Kaplan et sa famille sont des juifs de Salonique qui ont pu fuir la Grèce avant l'invasion allemande de 1941 et se réfugier au Maroc.
Mais pour cette mission un peu spéciale, elle devra se passer de l'aide de son assistante débrouillarde Vincente et de son aviateur amoureux Jeff, "pilote instructeur au terrain d’aviation de Camp Caze".
Fort heureusement elle pourra tout de même compter sur Brahim, "son adjoint, ancien officier de l’AFN, qui militait désormais pour l’indépendance de son pays", pour affronter à Tanger toutes sortes de trafiquants : "caïds de la pègre, grands bourgeois, aventurières en chasse, anciens collabos, hommes d’affaires véreux, contrebandiers … et sans doute des agents du renseignement ou du contre-espionnage".
Le canevas :
La détective Gabrielle Kaplan devra, cette fois, quitter sa zone de confort, comme on dit : les services français l'ont approchée et l'envoient en mission d'espionnage à Tanger pour surveiller les trafics d'un mafieux corse.
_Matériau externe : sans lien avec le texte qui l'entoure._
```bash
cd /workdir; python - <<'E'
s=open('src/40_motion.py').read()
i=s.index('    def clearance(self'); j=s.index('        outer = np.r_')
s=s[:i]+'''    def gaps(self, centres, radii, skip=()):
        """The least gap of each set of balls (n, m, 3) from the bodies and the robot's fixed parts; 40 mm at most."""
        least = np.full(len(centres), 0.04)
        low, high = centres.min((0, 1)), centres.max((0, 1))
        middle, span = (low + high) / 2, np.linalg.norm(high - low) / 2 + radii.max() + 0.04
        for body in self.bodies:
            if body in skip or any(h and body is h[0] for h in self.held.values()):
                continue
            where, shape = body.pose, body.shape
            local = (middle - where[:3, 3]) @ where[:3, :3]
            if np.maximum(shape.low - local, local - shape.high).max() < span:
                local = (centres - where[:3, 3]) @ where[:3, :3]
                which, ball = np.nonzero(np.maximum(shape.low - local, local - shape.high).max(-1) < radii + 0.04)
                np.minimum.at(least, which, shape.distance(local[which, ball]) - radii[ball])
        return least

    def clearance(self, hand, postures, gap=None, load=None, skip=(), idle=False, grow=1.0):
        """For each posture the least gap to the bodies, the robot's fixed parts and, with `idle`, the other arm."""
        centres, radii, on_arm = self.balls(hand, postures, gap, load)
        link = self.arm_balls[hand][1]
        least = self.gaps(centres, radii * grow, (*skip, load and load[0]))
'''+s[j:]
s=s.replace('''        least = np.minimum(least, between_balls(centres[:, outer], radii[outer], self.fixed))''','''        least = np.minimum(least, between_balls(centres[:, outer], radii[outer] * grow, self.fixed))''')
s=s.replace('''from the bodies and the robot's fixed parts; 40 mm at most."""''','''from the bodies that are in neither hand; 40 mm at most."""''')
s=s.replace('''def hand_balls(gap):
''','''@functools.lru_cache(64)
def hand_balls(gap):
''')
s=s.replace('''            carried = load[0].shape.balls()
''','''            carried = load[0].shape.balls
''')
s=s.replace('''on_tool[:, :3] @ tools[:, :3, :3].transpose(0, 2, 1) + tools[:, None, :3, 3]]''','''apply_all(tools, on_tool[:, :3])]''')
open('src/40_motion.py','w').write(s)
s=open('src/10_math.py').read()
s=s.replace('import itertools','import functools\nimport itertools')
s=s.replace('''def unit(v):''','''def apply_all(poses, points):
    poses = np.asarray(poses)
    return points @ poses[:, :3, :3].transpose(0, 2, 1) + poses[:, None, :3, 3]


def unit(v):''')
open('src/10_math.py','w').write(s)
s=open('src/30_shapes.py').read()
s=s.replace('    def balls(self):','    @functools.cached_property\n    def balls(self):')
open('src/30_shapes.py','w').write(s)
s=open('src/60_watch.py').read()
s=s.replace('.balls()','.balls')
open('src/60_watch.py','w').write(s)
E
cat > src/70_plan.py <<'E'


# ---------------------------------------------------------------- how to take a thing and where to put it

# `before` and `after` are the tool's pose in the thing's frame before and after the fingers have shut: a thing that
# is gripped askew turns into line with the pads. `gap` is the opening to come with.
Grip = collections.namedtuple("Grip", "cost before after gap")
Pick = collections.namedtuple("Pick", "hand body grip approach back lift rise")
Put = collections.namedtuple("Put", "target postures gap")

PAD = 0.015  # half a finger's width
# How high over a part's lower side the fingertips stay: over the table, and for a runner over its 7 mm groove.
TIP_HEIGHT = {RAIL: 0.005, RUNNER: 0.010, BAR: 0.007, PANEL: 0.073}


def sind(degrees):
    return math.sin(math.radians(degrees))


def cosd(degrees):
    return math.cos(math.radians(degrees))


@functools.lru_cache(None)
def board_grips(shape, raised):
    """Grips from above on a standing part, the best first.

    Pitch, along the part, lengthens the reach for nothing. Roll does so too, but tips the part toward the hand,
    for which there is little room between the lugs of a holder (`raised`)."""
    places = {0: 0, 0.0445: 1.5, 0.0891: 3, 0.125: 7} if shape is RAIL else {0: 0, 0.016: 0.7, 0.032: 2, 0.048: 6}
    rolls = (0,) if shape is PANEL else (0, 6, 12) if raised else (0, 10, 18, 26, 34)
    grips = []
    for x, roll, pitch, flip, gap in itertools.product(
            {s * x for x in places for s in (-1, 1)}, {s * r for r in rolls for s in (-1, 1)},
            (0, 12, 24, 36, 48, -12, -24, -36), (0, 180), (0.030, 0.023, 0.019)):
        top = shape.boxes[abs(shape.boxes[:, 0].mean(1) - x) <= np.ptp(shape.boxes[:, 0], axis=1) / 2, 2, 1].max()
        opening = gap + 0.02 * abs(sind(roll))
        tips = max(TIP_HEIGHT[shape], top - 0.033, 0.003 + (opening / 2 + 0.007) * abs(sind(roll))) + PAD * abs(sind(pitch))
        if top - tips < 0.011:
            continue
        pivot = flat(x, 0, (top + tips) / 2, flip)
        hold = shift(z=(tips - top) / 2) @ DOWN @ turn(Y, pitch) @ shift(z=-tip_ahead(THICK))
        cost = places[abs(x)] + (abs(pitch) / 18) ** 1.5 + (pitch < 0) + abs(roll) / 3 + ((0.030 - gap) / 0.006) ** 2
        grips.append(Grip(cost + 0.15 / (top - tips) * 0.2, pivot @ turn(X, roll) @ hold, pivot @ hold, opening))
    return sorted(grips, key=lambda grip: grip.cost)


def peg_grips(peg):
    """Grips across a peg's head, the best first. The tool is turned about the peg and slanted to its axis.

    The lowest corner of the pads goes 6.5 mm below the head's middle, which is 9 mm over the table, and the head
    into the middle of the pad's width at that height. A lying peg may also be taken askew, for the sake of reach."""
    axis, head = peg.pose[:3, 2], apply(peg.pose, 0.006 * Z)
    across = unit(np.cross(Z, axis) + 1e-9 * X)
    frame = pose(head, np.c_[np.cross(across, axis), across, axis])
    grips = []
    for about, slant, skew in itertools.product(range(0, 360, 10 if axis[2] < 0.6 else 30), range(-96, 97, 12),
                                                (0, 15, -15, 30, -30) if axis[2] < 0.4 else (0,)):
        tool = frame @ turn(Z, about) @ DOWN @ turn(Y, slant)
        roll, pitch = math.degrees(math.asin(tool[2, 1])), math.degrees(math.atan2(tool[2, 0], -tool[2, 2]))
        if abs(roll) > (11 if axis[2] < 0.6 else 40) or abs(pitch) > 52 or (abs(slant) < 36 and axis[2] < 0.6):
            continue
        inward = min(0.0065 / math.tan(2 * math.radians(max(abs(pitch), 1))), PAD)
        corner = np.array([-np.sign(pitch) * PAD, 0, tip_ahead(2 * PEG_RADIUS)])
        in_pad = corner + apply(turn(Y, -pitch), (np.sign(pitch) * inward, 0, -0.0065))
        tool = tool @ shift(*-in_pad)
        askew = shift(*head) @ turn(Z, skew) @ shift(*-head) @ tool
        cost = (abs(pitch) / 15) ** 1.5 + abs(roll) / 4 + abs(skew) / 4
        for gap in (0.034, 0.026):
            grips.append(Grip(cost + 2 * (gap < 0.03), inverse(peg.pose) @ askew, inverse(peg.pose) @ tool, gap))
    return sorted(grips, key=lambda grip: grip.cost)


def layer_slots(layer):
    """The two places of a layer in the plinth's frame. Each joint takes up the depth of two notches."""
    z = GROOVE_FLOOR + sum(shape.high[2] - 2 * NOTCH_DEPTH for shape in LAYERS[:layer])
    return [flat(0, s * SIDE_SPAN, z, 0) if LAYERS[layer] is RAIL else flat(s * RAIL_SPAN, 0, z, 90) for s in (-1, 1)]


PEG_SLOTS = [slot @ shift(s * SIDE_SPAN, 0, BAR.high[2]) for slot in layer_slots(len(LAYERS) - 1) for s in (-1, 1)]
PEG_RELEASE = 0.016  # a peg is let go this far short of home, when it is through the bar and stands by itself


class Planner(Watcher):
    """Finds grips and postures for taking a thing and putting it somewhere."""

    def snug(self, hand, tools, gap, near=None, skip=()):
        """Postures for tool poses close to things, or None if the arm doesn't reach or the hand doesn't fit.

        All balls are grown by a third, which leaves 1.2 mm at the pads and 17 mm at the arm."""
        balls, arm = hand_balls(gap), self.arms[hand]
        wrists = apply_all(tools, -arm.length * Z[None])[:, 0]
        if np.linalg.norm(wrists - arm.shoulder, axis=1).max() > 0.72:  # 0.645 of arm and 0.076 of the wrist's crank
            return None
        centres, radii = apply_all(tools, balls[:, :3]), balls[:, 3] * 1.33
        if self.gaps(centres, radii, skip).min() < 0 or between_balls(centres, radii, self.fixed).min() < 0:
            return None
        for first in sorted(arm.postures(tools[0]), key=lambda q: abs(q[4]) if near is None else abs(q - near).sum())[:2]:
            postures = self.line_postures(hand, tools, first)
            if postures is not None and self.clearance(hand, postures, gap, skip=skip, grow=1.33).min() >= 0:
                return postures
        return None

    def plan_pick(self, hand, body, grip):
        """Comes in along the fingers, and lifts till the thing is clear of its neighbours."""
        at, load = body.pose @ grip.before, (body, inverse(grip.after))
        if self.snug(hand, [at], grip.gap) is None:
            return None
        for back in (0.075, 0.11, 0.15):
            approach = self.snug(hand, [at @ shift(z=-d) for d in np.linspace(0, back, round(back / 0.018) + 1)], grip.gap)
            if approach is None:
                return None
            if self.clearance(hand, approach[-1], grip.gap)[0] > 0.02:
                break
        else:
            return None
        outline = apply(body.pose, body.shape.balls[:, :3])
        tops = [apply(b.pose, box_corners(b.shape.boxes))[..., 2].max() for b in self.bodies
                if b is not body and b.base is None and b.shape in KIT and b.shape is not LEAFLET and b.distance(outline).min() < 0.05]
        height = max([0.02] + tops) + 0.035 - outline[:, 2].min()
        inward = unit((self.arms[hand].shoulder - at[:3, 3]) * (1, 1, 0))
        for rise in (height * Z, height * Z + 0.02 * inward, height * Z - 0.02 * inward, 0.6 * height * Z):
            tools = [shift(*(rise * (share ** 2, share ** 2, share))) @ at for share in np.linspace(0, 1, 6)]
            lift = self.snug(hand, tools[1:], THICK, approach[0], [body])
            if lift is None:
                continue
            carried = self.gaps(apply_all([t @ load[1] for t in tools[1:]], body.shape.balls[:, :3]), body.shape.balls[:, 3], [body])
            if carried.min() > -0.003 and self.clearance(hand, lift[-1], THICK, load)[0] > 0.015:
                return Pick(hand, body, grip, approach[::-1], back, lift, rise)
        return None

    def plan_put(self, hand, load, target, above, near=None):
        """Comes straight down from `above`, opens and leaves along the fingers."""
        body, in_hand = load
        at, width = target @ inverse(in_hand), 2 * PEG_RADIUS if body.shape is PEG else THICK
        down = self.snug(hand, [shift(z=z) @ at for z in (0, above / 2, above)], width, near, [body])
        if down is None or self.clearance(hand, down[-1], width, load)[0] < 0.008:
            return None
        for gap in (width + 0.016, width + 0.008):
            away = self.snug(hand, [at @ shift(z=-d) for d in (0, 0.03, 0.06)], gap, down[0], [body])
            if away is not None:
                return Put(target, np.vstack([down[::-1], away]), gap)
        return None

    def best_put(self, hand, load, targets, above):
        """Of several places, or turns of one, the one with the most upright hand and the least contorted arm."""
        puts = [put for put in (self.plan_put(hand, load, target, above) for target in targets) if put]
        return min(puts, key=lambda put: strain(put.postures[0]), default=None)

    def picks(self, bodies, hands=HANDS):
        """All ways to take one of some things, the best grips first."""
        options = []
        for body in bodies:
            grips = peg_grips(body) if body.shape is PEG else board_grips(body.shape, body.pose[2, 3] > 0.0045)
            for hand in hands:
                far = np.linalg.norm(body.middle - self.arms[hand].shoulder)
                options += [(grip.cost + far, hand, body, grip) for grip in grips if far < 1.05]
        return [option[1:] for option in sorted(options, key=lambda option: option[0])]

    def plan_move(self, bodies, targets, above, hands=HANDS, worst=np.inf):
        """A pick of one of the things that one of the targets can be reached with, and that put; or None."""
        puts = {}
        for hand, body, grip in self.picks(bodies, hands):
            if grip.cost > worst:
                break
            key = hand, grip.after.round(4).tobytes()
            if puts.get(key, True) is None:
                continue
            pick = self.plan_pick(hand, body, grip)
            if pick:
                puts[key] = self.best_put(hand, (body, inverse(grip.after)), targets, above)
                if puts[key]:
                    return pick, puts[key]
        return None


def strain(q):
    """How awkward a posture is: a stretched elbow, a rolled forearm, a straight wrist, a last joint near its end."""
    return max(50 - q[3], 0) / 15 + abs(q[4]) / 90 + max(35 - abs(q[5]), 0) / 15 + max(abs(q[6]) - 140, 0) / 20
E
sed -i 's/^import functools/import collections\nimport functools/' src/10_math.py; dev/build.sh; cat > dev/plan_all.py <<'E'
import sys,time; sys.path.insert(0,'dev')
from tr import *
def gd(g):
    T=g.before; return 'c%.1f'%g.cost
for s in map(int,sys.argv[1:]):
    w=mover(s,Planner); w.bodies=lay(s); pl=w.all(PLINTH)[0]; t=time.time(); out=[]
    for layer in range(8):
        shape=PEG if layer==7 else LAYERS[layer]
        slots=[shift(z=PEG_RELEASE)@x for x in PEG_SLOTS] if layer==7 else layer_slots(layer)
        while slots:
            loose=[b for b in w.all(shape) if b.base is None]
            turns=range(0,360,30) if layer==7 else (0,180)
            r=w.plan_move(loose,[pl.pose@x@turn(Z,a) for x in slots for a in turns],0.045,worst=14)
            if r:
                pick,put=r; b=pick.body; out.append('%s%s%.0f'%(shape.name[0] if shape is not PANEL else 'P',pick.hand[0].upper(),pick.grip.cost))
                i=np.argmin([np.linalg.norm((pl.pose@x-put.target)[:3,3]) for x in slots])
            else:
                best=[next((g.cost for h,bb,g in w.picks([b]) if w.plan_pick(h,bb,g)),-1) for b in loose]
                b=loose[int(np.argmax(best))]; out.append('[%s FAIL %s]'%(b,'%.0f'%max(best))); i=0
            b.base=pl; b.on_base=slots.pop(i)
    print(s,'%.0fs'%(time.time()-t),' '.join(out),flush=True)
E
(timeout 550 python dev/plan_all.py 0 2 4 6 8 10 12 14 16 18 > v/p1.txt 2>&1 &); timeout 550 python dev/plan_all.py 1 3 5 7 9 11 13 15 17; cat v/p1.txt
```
Les renseignements qui lui sont fournis sont plutôt maigres, sa 'couverture' est assez light et ses contacts peu disponibles : "quel micmac ! fut la première phrase qui lui vint à l’esprit".
Elle ne pourra contacter ses mandataires que par télégramme : "si tout va bien, vous finirez par « Bons baisers de Tanger »".
[...] – Décidément, on se croit presque dans Mission à Tanger !Tu ne crois pas si bien dire.– Presque ! s’esclaffa Kaplan. Nous, c’est plutôt Mission Danger à Tanger !
♥ On aime :
➔ Même si l'écriture de ses romans est résolument actuelle, Melvina Mestre a soigné l'ambiance de son roman policier old-fashioned et bien posé son personnage de détective qui pourrait être la fille spirituelle de Nestor Burma. La mission d'espionnage qui lui est confiée est l'occasion de pimenter la série.
Et puis reconnaissons qu'on aime bien le parfum désuet et rétro de ces histoires de 'privé(e)' écrites avec une plume suffisamment moderne et fluide pour notre lecture d'aujourd'hui.
➔ Comme les deux précédents, c'est un roman policier fait pour dépayser, divertir mais aussi pour instruire. Melvina Mestre ne cherche pas à nous faire peur, ni à nous prendre la tête : l'intrigue policière reste simple et sert de prétexte pour plonger le lecteur dans une période méconnue de l'histoire avec une description minutieuse de Tanger, de ses trafics et surtout des enjeux complexes qui y régnaient.
Ce n'est pas un polar qui révolutionne le genre mais c'est une lecture aussi instructive que passionnante.
Ce n'est pas un polar qui révolutionne le genre mais c'est une lecture aussi instructive que passionnante.
➔ L'épilogue nous explique que tout le récit a été construit à partir d'histoires vraies, de faits avérés, d'arnaques véridiques : je ne vous en dis pas plus pour ne pas divulgâcher mais ça me démange !
Alors, joli compromis, je vous cite un article du Monde de ... 1956 ! publié juste avant l'ouverture d'un procès qui allait se tenir à Marseille, un article qui pourrait presque servir de 4ème de couverture à ce bouquin, 70 ans après :
Alors, joli compromis, je vous cite un article du Monde de ... 1956 ! publié juste avant l'ouverture d'un procès qui allait se tenir à Marseille, un article qui pourrait presque servir de 4ème de couverture à ce bouquin, 70 ans après :
[...] Ils y ont mis de l'ardeur et de la conscience professionnelle. Leurs actions ont été menées dans ce style particulier des plus beaux films de gangsters. On y trouve çà et là quelques cadavres. On y aperçoit des silhouettes coiffées de cagoules et armées de mitraillettes. On imagine des propos précis dans une langue verte qui ne souffre pas la discussion. Mais ces hommes ne sont pas des aventuriers pour le goût de la liberté. Ce sont des employés d'une société parfaitement organisée, avec sa hiérarchie, ses lois et ses exigences.